Novembre a mis, comme un suaire, Sa longue robe de brouillards ; Le soleil, dans nos cieux blafards, Semble une lampe mortuaire.
Les feuilles pendent en haillons Au noir squelette de la vigne, Et, là-bas, fument des sillons Près de ces tombeaux qu’on aligne.
Le semeur, en grand appareil, Donne au champ la façon dernière ; Comme un mort promis au réveil, Le grain est couché sous la terre.
Mais rien ne parle encor d’espoir ; Tout s’endort et tout se recueille, Il n’est resté ni fleur ni feuille ; Le sol est gris, le ciel est noir.
Connais-tu ces buissons moroses ? C’est l’aubépine et l’églantier. Où sont les roses du sentier Et les mains qui cueillaient ces roses ?
Dans ces prés ne retourne pas ; Le bois mort que le vent y sème, Avec la trace de vos pas, A caché le sentier lui-même.
Tu peux marcher jusqu’à la nuit ; Tu seras seul avec ton livre : On refuse, hélas ! de te suivre Où, jadis, on t’avait conduit.

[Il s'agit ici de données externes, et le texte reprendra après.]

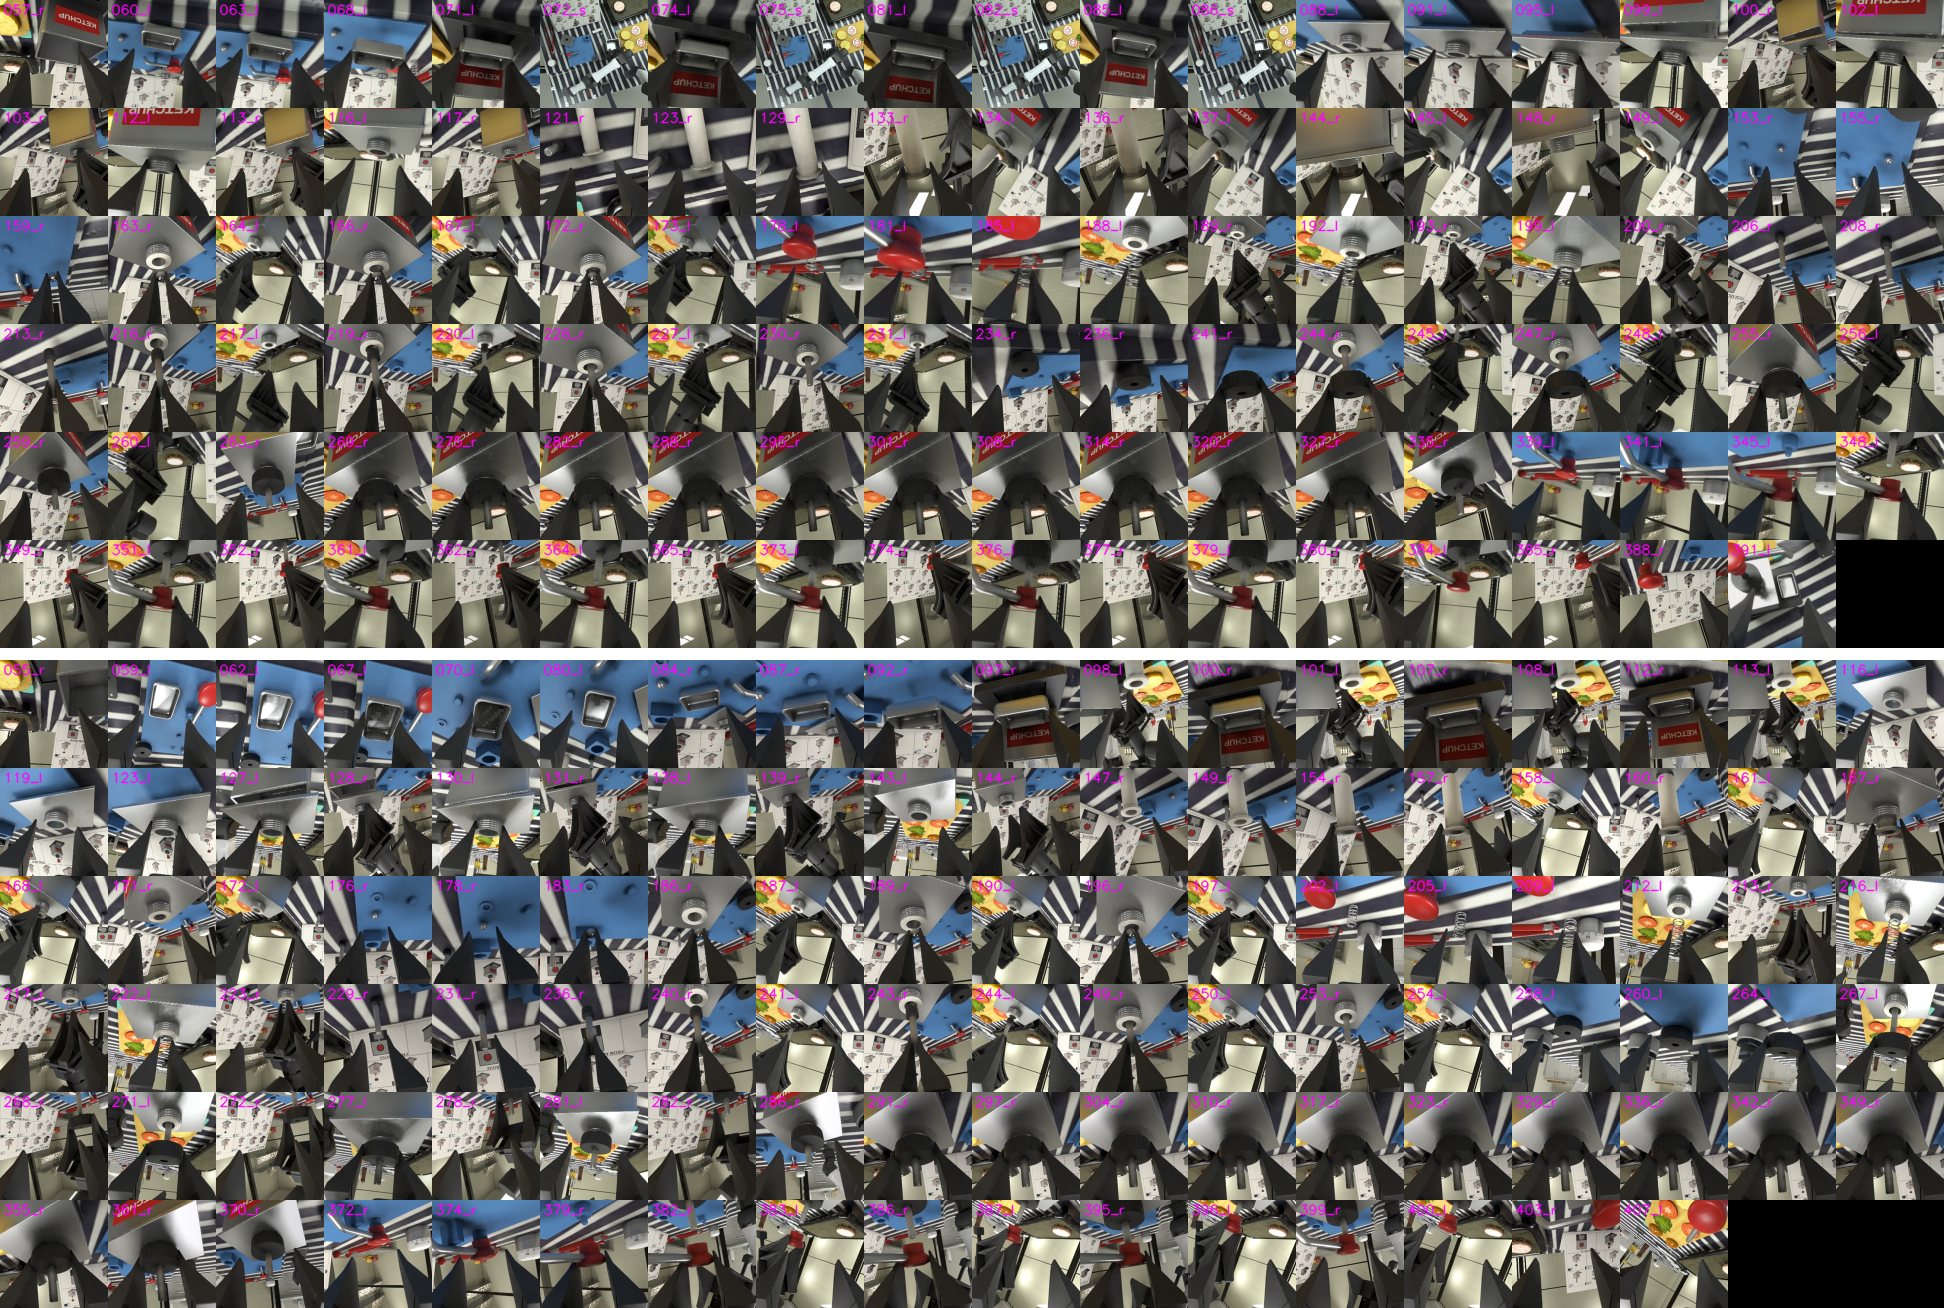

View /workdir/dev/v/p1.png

Tu n’aurais là d’autre cortège Qu’oiseaux noirs et loups aux abois ; L’hiver a changé dans les bois Vos lits de mousse en lits de neige.

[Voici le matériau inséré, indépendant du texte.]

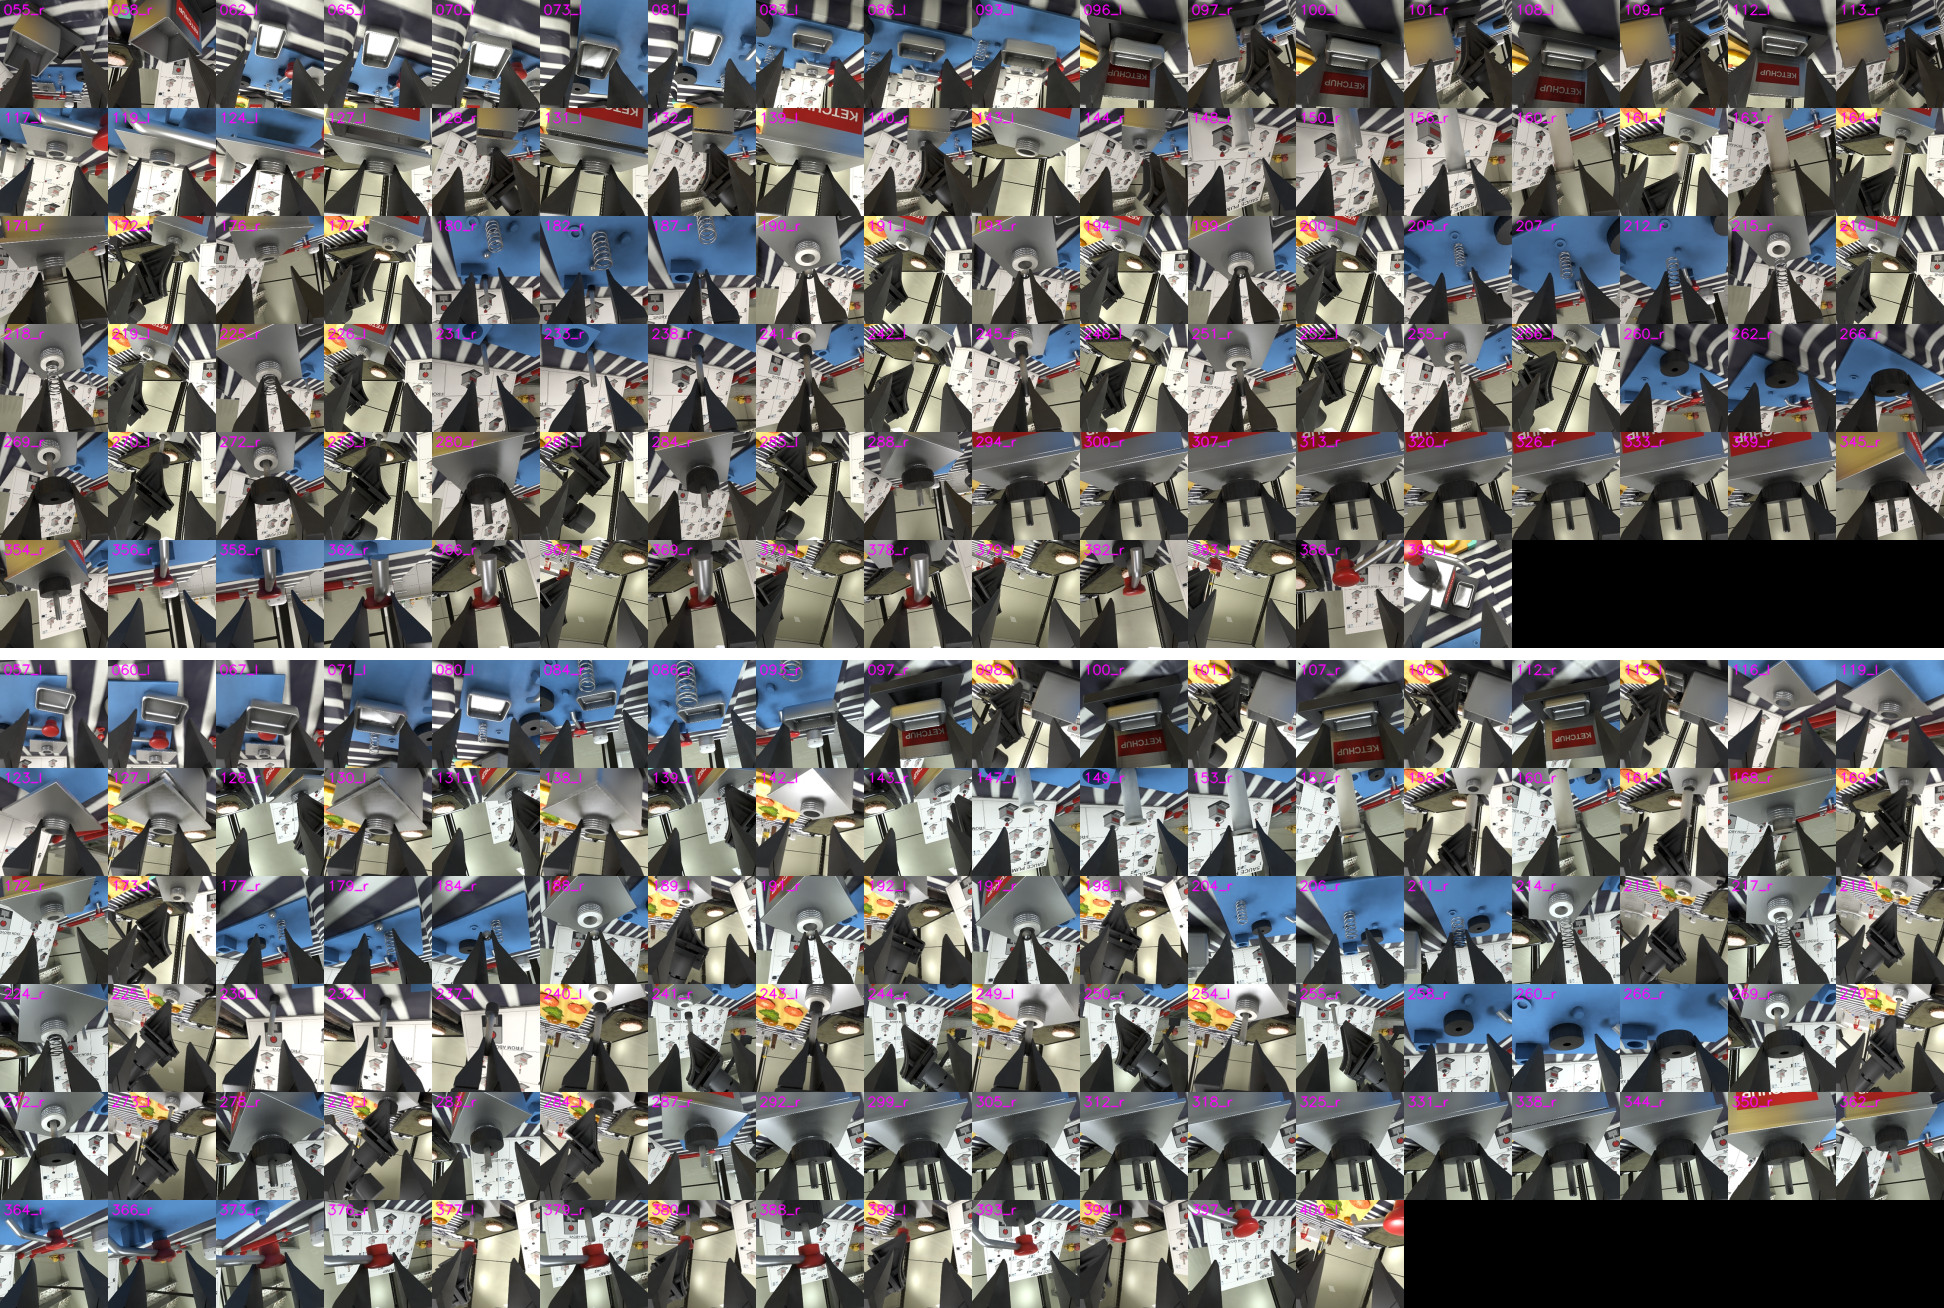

Voici l’heure où le souvenir Peuple seul la forêt discrète ; Sans y troubler aucune fête, Les morts peuvent y revenir.
Au bord des étangs et des chaumes, A l’abri dans les chemins creux, Tu peux converser avec eux ; Suis, pas à pas, ces chers fantômes.
Ils te ramènent par la main Dans ce passé que l’on t’envie ; Où les lambeaux de votre vie Pendent aux buissons du chemin.

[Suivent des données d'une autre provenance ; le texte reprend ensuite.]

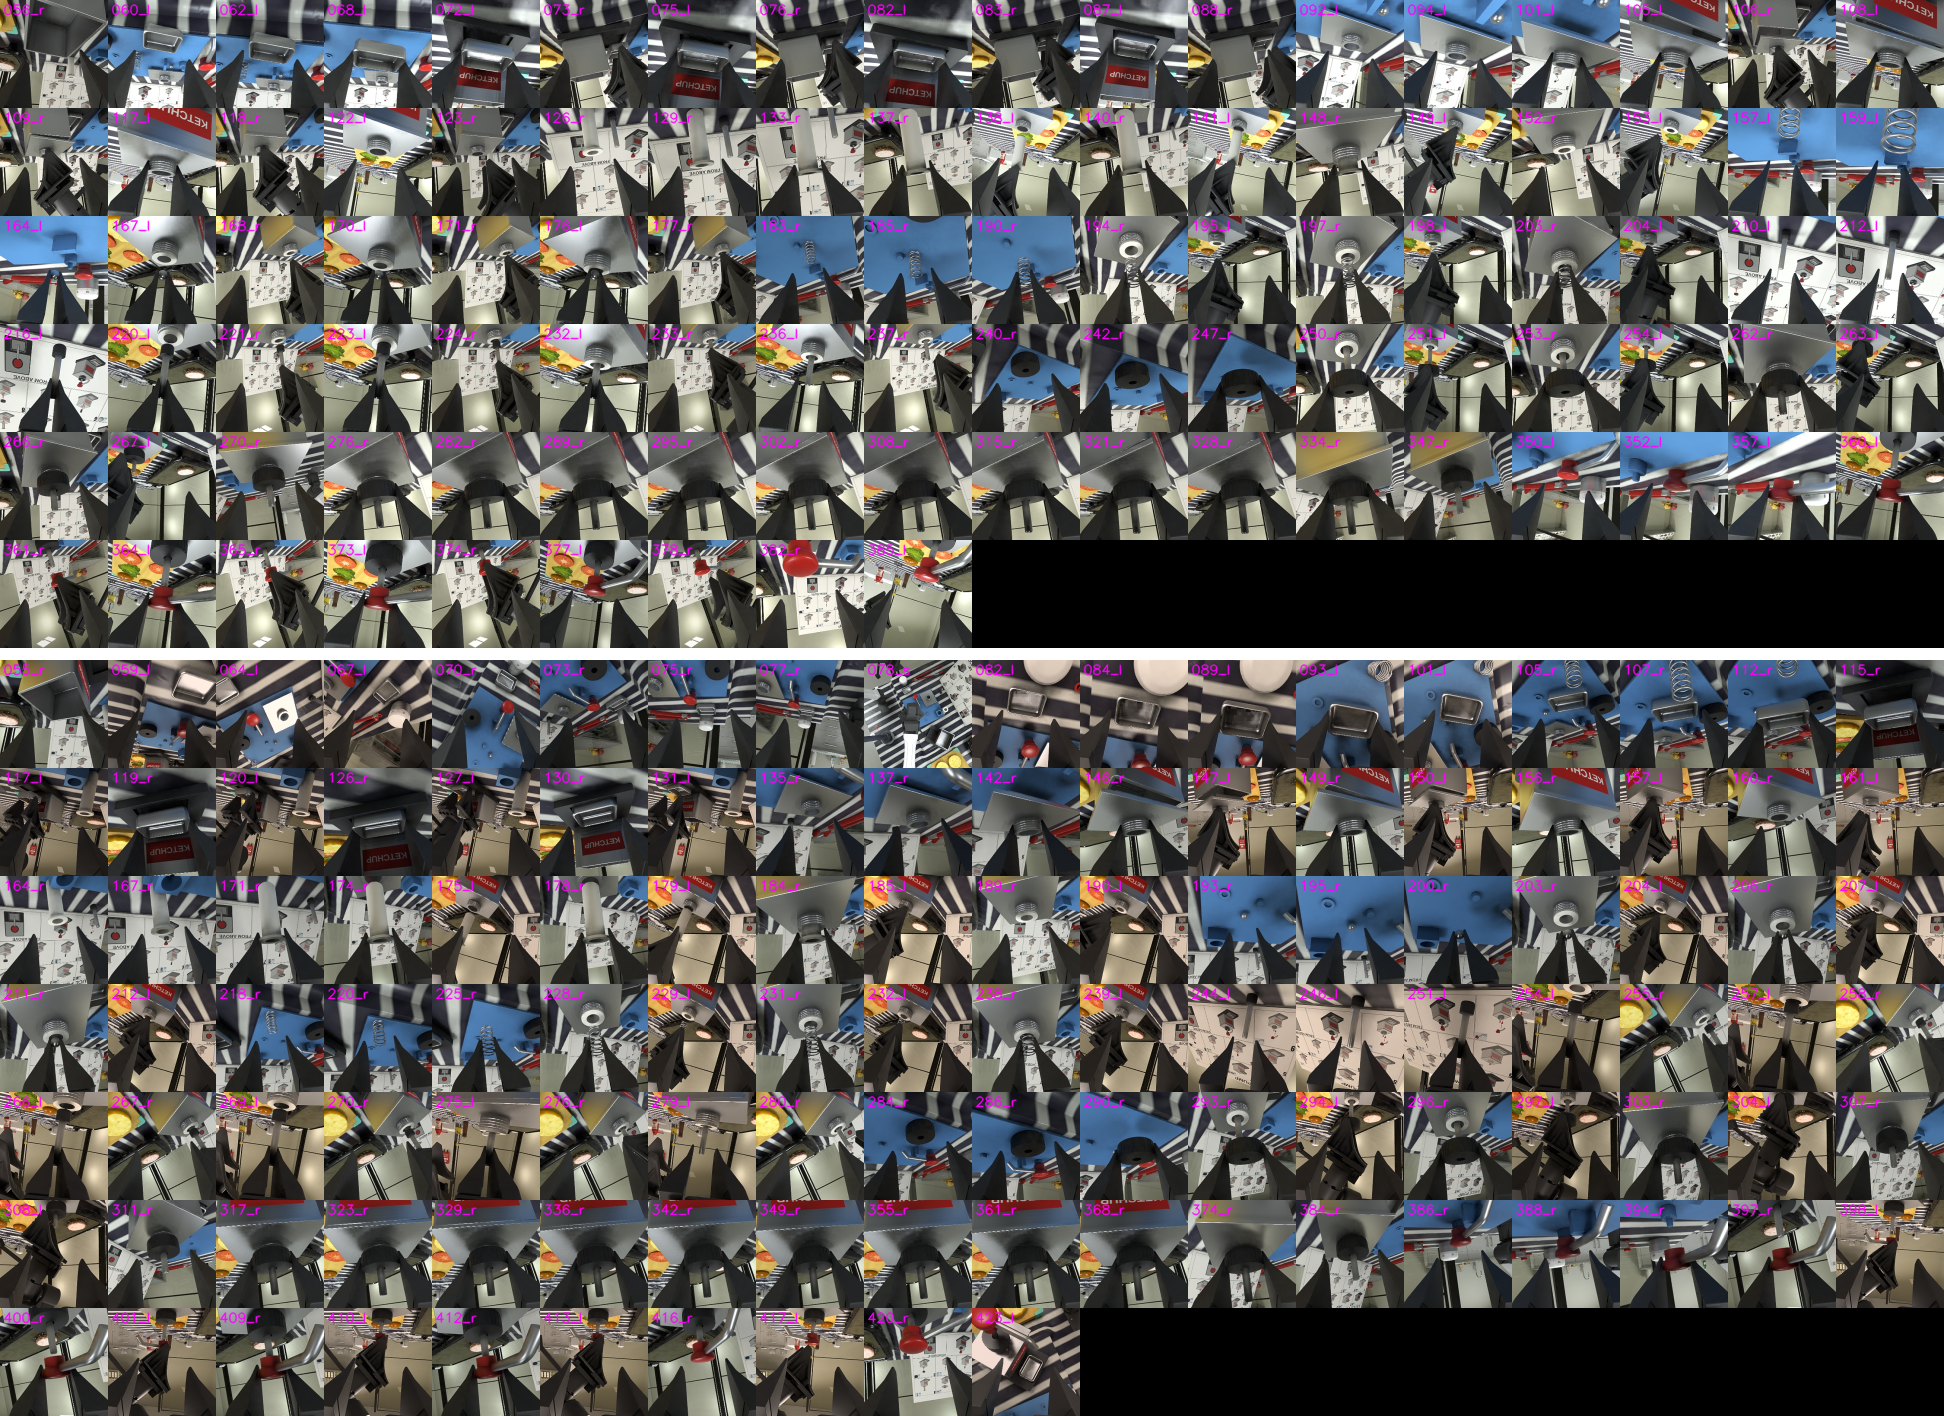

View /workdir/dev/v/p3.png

Qu’ont-ils fait de leurs premiers charmes, Ces jardins aux vives couleurs, Où l’on récolte moins de fleurs, Hélas ! qu’on n’y sème de larmes ?
Voici les berceaux familiers Où, dans la mousse et les pervenches, Les baisers chantaient par milliers, Comme les oiseaux sur les branches.
Mais, ces arbres et ces soleils, S’ils t’ont prêté l’ombre et la flamme, S’ils t’ont donné leurs fruits vermeils, Ont pris tous des parts de ton âme.
Tu la jetais à tous les vents, Pour un mot, pour un regard tendre… Mais, viens, et les morts vont te rendre Ce qu’ont emporté les vivants.
Car, là-haut, sur les mêmes grèves, Dans ces astres peuplés d’esprits, Flottent à la fois les débris Et les germes de tous nos rêves.
Là-haut, dans l’immatériel, Tout va perdre et retrouver l’être ; Quand les morts descendent du ciel, C’est pour nous aider à renaître.
Pur de désirs et de remords, Fais donc, sans terreurs insensées, La moisson d’austères pensées Qui se récolte au mois des morts.